Showing posts with label TALIBAN. Show all posts
Showing posts with label TALIBAN. Show all posts

August 19, 2021

U.S., other aid cuts imperil Taliban control of Afghan government

 Taliban fighters stand guard at a checkpoint near the US Embassy in Kabul, Afghanistan

It is still early days, and the picture of what is happening in Afghanistan now that the Taliban has regained control of the country continues to develop.

Central to affairs there is money. Afghanistan is one of the poorest countries in the world, with about half its population requiring humanitarian aid this year and about 90% of its people living below the poverty line of making $2 a day.

The country depends on foreign aid.
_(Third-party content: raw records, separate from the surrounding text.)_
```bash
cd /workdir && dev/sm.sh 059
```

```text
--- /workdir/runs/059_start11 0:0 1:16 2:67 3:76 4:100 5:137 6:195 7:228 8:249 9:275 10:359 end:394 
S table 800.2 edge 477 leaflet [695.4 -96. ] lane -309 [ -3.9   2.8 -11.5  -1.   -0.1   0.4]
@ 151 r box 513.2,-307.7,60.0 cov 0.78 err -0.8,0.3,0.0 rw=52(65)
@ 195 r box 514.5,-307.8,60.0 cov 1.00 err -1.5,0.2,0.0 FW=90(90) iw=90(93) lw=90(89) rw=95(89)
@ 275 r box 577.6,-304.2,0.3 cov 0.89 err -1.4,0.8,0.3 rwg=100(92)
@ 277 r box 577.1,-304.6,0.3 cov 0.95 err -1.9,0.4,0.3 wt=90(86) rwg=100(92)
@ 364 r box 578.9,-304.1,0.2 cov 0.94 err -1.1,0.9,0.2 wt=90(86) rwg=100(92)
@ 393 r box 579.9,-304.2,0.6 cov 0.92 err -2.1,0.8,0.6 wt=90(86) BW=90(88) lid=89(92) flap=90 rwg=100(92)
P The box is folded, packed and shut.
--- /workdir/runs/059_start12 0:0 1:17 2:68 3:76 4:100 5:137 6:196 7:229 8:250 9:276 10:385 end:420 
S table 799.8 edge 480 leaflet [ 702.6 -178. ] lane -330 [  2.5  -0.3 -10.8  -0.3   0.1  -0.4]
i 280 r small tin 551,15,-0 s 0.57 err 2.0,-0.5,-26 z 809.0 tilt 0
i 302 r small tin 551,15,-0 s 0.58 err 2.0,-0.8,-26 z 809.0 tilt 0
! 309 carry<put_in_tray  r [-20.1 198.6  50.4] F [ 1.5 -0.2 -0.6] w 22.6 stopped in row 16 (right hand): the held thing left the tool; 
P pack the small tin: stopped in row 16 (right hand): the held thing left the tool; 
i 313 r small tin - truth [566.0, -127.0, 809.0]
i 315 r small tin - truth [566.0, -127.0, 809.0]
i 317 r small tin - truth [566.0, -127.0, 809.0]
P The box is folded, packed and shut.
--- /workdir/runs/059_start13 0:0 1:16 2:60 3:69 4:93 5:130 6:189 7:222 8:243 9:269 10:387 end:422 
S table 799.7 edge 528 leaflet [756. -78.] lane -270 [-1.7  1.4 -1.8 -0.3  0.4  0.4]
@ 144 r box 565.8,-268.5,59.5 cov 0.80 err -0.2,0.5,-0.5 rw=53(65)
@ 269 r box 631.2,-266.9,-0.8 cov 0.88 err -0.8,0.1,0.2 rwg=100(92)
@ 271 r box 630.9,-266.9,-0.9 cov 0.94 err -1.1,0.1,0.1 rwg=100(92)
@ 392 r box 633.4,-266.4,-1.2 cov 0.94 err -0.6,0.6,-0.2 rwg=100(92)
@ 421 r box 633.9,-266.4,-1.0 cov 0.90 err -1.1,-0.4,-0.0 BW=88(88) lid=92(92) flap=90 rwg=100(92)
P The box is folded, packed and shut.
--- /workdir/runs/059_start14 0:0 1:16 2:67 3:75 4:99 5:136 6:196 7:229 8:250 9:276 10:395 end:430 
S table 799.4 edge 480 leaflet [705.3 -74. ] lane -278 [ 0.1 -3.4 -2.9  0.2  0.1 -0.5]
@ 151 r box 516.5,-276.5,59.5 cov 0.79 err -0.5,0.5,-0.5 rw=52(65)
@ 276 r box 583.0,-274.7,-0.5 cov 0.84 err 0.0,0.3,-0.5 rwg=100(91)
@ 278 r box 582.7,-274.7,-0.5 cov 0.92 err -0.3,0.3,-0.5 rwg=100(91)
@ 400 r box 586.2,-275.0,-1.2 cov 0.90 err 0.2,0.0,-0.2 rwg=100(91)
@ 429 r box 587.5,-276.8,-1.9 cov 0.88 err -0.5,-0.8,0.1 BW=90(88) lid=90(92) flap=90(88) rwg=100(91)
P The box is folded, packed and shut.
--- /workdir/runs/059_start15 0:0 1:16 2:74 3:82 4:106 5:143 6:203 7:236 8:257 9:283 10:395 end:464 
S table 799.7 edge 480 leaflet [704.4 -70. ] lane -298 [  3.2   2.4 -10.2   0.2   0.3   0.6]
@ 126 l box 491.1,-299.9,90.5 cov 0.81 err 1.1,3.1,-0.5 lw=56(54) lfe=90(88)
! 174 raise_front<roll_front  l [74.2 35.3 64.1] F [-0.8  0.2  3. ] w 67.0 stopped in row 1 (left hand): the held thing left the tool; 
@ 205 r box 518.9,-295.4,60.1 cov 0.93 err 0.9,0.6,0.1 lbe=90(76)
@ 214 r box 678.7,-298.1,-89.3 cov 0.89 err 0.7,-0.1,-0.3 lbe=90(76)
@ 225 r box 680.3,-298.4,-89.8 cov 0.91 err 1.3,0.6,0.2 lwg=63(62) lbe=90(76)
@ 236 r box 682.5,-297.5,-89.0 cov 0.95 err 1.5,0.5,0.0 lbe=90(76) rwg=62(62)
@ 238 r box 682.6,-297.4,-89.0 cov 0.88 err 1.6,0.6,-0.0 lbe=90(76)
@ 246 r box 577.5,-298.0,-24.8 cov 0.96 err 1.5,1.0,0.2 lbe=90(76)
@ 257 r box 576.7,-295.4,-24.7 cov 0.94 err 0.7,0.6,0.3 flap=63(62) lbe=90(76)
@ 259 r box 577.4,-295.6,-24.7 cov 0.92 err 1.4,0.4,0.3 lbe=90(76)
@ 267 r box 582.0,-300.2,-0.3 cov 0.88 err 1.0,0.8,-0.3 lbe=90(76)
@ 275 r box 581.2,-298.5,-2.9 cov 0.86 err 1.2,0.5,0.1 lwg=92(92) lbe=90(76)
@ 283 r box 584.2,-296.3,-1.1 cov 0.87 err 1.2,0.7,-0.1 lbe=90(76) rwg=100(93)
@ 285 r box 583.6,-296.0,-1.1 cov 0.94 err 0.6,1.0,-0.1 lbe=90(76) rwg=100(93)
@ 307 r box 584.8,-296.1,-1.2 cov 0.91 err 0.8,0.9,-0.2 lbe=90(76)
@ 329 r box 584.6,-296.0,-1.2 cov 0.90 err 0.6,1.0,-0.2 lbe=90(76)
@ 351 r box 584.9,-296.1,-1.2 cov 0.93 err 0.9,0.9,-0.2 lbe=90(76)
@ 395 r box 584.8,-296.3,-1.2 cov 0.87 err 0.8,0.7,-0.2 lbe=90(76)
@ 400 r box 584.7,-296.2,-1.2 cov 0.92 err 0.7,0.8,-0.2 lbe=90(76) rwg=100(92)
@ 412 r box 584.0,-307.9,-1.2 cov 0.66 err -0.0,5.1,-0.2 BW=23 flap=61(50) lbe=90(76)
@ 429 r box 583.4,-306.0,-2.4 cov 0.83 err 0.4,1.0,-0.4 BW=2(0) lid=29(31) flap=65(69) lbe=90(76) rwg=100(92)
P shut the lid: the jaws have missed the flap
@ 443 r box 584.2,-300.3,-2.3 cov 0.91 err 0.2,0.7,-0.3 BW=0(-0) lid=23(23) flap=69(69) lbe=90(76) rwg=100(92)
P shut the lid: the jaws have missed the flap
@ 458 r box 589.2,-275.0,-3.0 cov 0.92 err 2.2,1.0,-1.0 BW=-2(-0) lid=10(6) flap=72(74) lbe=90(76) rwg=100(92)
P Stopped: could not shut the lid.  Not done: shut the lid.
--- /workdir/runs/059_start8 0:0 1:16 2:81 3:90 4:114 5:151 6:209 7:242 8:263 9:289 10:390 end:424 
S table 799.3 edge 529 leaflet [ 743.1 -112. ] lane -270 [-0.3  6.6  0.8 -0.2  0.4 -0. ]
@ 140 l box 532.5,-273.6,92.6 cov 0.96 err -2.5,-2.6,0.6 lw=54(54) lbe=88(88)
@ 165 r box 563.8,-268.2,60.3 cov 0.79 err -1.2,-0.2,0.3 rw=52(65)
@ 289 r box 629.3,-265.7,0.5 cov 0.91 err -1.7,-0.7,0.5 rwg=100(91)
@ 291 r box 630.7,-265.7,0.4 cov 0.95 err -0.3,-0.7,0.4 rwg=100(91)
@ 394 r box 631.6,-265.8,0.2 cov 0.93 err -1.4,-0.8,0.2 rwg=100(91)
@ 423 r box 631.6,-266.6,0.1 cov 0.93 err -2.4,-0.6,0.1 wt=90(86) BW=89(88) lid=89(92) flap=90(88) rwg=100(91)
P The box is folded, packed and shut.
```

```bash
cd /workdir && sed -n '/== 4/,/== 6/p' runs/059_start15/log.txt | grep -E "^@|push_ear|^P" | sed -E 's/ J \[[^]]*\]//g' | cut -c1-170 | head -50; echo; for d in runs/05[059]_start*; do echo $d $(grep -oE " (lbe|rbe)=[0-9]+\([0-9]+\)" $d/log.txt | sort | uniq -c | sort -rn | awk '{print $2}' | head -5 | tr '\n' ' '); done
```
Under the U.S.-supported Afghan government, the United States and other nations funded about 80% of Afghanistan’s budget. In 2020, foreign aid made up about 43% of Afghanistan’s GDP (the GDP, or gross domestic product, is the monetary value of all the goods and services produced in a country), down from 100% of it in 2009.

This is a huge problem for the Taliban, because their takeover of the country means that the money the country so desperately needs has dried up. The U.S. has frozen billions of dollars of Afghan government money held here in the U.S. The European Union and Germany have also suspended their financial support for the country, and today the International Monetary Fund blocked Afghanistan’s access to $460 million in currency reserves.

Adam M. Smith, who served on the National Security Council during the Obama administration, told Jeff Stein of the Washington Post that the financial squeeze is potentially “cataclysmic for Afghanistan.” It threatens to spark a humanitarian crisis that, in turn, will create a refugee crisis in central Asia. Already, the fighting in the last eight months has displaced more than half a million Afghans.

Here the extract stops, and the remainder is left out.